Going Deep (Alpha Ops #5)

The interval timer flashed 10.00 just ahead of the shutdown area. Fuck, fuck! As he drove sedately down the taxi strip at ten miles per hour, he caught a glimpse of Shane sitting by Cady. Keeping her company, keeping an eye on her. It didn’t matter. Shane had his back.

It was open night at the track, so he did a few more runs. His times varied from 10.01 to 10.00 before he gave up and exited the track, rolling back to the trailer. Shane was already there.

“Driver error,” Conn said.

“Don’t be too sure about that,” Shane said, hands on hips, listening to the engine. “I’ll take a look at it tomorrow.”

“Thanks for looking after Cady.”

“I didn’t do it for you,” Shane said, then winked at him. “She seems down to earth. Normal. Not like your typical famous person.”

“How many famous people do you know?”

“One, now,” Shane said. “Mom loves all those entertainment shows. Batshit crazy, the whole pack of them. But not Cady.”

Not Cady, who had dated Harry Linton and planned to drop a record that would make her a global superstar. “No,” he said absently. “Not Cady.”

Cady strolled up, wearing his jacket over hers. She looked absurd, her petite body disappearing into her puffy down coat and his denim jacket.
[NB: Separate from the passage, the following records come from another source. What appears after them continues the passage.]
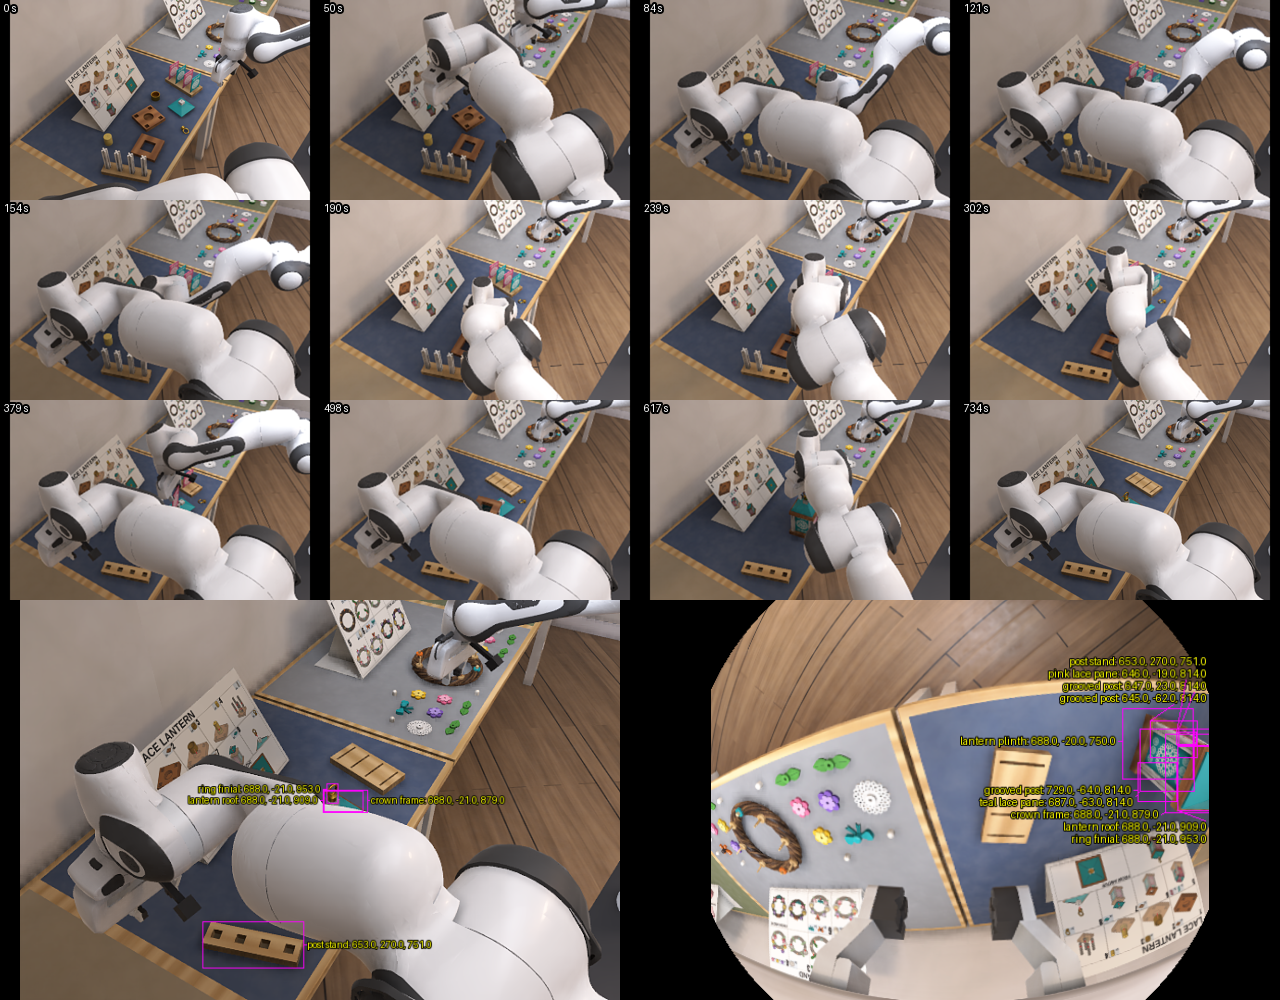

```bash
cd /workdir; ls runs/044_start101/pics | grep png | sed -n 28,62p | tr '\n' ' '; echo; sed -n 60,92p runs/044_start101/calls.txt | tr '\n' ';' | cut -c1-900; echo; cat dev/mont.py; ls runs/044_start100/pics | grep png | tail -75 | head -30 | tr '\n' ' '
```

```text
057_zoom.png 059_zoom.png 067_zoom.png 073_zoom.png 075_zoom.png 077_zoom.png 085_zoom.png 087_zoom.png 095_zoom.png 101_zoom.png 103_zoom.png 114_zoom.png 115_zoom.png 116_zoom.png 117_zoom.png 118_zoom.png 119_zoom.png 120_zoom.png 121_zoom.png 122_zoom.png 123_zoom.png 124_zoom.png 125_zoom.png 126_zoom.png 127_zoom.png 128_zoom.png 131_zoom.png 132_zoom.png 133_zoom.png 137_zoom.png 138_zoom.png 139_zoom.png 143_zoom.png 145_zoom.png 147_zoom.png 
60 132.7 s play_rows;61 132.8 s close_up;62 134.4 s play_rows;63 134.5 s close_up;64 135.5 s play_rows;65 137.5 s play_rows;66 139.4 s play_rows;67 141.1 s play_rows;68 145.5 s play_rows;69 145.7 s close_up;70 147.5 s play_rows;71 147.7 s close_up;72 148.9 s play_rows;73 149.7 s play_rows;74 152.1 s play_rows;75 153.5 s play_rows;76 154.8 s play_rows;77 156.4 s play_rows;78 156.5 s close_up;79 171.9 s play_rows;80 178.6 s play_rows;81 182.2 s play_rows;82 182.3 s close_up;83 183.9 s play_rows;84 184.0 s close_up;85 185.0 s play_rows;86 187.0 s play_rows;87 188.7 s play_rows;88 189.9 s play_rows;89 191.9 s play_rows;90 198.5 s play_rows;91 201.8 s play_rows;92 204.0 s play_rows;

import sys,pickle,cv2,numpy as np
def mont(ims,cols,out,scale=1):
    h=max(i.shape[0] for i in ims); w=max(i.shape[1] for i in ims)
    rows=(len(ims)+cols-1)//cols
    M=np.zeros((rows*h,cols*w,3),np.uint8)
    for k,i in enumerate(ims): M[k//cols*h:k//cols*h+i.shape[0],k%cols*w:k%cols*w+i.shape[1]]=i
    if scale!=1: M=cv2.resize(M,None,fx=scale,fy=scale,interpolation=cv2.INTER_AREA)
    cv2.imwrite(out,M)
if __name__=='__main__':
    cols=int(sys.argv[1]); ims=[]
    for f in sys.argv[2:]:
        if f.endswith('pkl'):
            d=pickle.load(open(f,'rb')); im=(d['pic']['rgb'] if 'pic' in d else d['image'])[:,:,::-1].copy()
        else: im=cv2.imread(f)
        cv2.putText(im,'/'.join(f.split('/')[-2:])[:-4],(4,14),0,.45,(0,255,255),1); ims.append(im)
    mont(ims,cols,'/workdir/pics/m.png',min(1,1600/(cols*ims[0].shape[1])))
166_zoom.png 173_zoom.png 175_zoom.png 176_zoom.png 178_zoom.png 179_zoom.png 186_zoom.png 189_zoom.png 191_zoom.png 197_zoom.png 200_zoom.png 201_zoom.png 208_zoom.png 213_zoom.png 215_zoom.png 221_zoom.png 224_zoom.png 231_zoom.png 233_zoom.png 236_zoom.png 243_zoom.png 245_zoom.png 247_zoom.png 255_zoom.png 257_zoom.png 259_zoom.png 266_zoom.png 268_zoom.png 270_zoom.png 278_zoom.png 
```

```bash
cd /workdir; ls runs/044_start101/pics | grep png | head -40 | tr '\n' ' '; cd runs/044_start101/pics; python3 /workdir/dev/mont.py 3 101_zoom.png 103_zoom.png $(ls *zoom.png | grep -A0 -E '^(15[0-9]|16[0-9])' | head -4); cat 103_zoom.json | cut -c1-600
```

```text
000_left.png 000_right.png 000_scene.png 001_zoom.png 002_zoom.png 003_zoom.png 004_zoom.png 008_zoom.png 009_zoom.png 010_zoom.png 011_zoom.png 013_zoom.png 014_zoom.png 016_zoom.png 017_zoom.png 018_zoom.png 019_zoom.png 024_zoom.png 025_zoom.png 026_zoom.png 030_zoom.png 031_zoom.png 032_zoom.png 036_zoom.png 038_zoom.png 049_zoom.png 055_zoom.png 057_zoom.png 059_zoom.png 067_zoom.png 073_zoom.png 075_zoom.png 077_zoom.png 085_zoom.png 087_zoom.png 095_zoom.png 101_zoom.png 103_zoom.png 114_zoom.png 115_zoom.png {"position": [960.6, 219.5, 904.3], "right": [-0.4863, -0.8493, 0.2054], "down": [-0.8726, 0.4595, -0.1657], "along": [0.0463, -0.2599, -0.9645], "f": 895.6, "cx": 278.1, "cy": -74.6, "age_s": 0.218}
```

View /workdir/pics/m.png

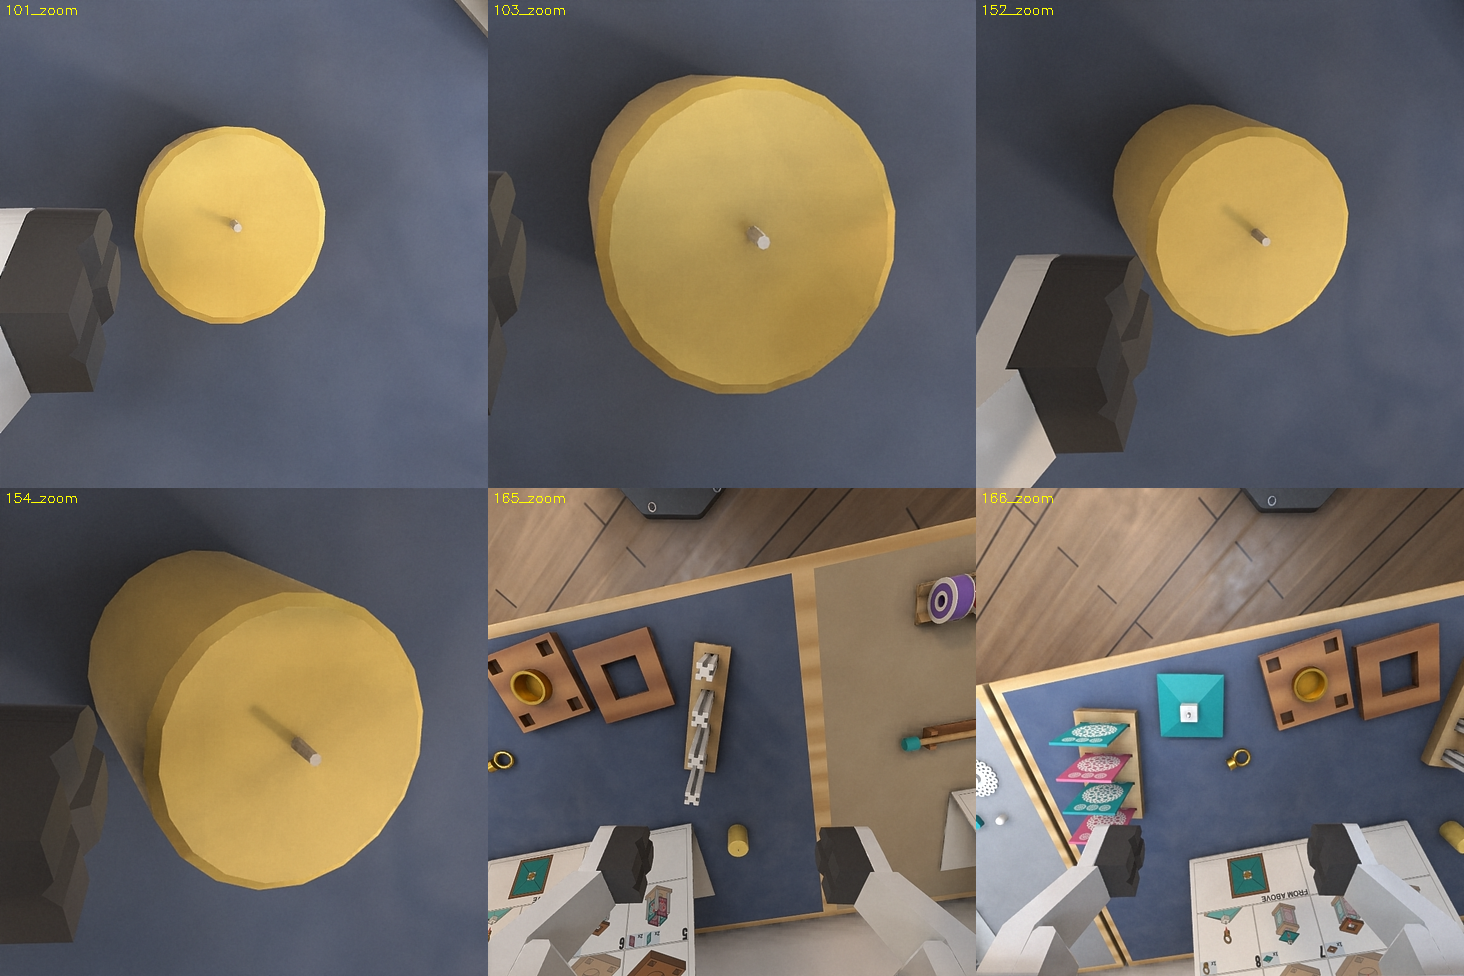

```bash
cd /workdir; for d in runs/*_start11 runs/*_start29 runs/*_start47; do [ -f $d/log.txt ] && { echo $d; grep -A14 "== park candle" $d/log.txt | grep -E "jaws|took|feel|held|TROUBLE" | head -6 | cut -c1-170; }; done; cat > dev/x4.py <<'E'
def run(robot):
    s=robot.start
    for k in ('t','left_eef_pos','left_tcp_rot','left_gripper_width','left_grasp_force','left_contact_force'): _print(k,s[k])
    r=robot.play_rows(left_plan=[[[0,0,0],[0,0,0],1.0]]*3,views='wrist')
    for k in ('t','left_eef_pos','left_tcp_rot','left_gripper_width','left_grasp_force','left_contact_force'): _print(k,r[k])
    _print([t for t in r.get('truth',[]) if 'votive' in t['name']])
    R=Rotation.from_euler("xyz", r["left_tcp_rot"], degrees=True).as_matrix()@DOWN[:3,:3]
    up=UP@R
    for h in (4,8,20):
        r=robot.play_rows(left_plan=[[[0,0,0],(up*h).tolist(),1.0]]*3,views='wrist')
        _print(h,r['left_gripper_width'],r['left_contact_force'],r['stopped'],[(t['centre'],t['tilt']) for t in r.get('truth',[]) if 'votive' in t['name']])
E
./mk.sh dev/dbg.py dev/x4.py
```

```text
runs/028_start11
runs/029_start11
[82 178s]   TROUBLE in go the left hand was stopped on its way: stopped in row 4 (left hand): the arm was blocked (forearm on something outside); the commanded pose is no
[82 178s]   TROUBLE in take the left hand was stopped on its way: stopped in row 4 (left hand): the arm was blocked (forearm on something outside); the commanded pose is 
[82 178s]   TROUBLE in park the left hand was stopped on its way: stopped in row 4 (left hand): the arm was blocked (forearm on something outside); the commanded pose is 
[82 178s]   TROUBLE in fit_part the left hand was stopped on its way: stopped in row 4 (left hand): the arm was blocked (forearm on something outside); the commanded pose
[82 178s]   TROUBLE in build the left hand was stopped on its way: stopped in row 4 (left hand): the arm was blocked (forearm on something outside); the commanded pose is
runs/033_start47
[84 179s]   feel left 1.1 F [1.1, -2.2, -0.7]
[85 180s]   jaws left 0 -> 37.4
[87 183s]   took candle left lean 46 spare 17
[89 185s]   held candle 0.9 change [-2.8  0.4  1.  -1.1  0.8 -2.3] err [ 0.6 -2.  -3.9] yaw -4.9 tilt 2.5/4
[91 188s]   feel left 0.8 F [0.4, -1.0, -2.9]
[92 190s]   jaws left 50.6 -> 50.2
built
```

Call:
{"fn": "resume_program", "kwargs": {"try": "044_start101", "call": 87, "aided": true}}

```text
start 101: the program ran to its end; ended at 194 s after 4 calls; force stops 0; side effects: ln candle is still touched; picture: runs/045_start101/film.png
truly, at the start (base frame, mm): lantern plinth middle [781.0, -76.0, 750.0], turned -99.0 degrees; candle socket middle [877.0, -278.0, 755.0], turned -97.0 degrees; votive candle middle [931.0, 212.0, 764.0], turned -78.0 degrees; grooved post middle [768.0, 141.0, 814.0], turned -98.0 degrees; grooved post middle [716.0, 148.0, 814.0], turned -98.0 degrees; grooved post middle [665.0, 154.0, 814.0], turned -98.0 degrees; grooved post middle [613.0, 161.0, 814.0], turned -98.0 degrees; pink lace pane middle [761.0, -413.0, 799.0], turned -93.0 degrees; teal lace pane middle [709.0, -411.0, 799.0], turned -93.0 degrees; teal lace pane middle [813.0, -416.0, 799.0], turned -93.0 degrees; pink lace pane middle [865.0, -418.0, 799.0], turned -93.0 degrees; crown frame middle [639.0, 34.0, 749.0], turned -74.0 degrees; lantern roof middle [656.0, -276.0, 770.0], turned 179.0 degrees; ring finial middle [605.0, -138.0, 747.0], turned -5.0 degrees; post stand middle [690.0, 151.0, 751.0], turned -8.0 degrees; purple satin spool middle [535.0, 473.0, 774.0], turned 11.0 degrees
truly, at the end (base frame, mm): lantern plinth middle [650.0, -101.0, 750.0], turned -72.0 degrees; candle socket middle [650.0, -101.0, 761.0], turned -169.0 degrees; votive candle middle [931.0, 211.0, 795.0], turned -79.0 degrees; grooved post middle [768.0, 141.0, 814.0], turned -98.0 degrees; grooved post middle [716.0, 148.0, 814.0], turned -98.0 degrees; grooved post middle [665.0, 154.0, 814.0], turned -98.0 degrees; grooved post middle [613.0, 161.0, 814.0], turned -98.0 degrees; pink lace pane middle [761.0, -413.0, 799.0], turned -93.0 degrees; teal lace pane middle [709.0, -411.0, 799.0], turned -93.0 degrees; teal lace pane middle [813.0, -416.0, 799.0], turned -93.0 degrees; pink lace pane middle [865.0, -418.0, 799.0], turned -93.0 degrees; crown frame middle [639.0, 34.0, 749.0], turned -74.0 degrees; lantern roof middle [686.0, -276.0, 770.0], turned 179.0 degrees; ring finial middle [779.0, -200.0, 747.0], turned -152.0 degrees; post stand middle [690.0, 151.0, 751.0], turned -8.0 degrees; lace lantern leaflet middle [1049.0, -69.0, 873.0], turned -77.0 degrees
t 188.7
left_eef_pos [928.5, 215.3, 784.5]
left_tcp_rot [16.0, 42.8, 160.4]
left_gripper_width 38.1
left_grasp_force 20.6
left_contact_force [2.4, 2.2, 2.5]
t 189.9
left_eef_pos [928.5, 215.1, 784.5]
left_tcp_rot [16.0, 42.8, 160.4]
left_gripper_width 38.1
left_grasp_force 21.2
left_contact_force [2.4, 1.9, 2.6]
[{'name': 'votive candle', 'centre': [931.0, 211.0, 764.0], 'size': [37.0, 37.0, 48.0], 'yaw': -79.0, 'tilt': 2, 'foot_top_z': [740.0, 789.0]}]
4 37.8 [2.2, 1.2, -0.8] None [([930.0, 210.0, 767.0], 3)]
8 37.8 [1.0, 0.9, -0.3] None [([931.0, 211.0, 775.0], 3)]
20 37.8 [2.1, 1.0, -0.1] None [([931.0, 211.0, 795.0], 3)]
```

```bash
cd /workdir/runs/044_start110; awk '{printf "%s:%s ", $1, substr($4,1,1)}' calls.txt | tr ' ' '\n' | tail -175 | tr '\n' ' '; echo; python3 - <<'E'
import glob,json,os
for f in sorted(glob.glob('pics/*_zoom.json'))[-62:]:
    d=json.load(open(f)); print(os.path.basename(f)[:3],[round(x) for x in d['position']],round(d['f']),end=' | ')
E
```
She had her hands jammed into the pockets, and based on the bulge inside the coat, her insulated mug wedged inside.

“Nice runs,” she said. “You were close. A hundredth of a second.”

Not close enough. “Thanks,” he said, slicing Shane a look to keep him from telling her why they weren’t great runs at all. He had maybe a month left of weather closest to the dry, cold air in which his dad made his best run. If he couldn’t do it by Christmas, his chances were shot for another year.

“I’m going to stop at the porta-potty,” she said.

“You sure? We’re not far from town.”

“I could wait,” she mused, “but I have to pee, there are porta-potties by the hanger, and I’m not that fastidious about them.”

“I’ll come with you.”

He escorted her there, and stood discreetly to the side when she went inside. He was leaning against the hangar wall, examining the grease under his nails and wondering what the hell had happened in his life, when someone very big and very solid thudded back against the corrugated metal beside him.

Conn straightened, shoulders squaring, hand automatically going to his hip before his brain caught up with his body. He recognized this guy.

“Cesar, right? From Eye Candy? Why aren’t you at work?”

“It’s my birthday. Miss Eve gave me the night off.”

Conn’s eyes narrowed. Could be true. Could be total bullshit.

Cesar kept his gaze focused on the line of cars waiting to race. Outside Eye Candy he seemed harder, the years of street life coming to the surface. The gang tattoo on his neck was visible in the light before he hunched his shoulders. “You’re looking in the wrong place.”

Two seconds earlier Conn’s brain had been coasting along in neutral. Now it jerked from second gear into overdrive. “For what?”

Cesar just looked at him. He was all but hidden in the dark shadow angling across the hanger’s metal wall; a sharp line delineated the lights on the drag strip and the pitch-blackness leading into the grassy field behind the hanger the jump school used as a landing site.

“It ain’t the county. Ain’t the street. Look closer than that. Inside the Block,” Cesar said.

The Block was street slang for the Eastern Precinct, based on the building’s square shape and brick facade. The architecture was uninspired, as most city facilities were, and felt like a prison or the kind of place to make a last stand when the zombie apocalypse arrived. Cops were insiders. Everyone else wasn’t.

Cesar was saying the answer to who beat up Jordy Jackson and framed Conn for it was inside the Block. He’d been betrayed by one of his own.





CHAPTER ELEVEN

Fury seared Conn’s veins. Police departments were no different than any other segment of the population; they had good guys and bad guys, but Cesar was hinting at a level of corruption that included assaulting a prisoner and framing another cop for it. The possibility was zero. His muscles tightened as his temper flared. The only thing that stopped him from fisting his hands in Cesar’s hoodie and slamming him into the wall was the fact that their combined weight might send the hangar crashing to the ground.

Reflexively he shoved his fists into his jacket pocket, and got a grip. He had to ask the questions. Even false leads had to be run down, to prove a case beyond a shadow of a doubt. “Not the county.”

Cesar shook his head. In the distant part of his mind Conn had to laugh. Cesar’s big bald head was protected from the cold by the same type of black wool watch cap Conn wore.

“Where should I look?”

“Somebody has to replace Hector.” He stepped further into the hangar’s long, cold shadow.

Bullshit. “You’re saying someone inside the Block went after leadership of the Strykers?” he asked, incredulous. “Who?”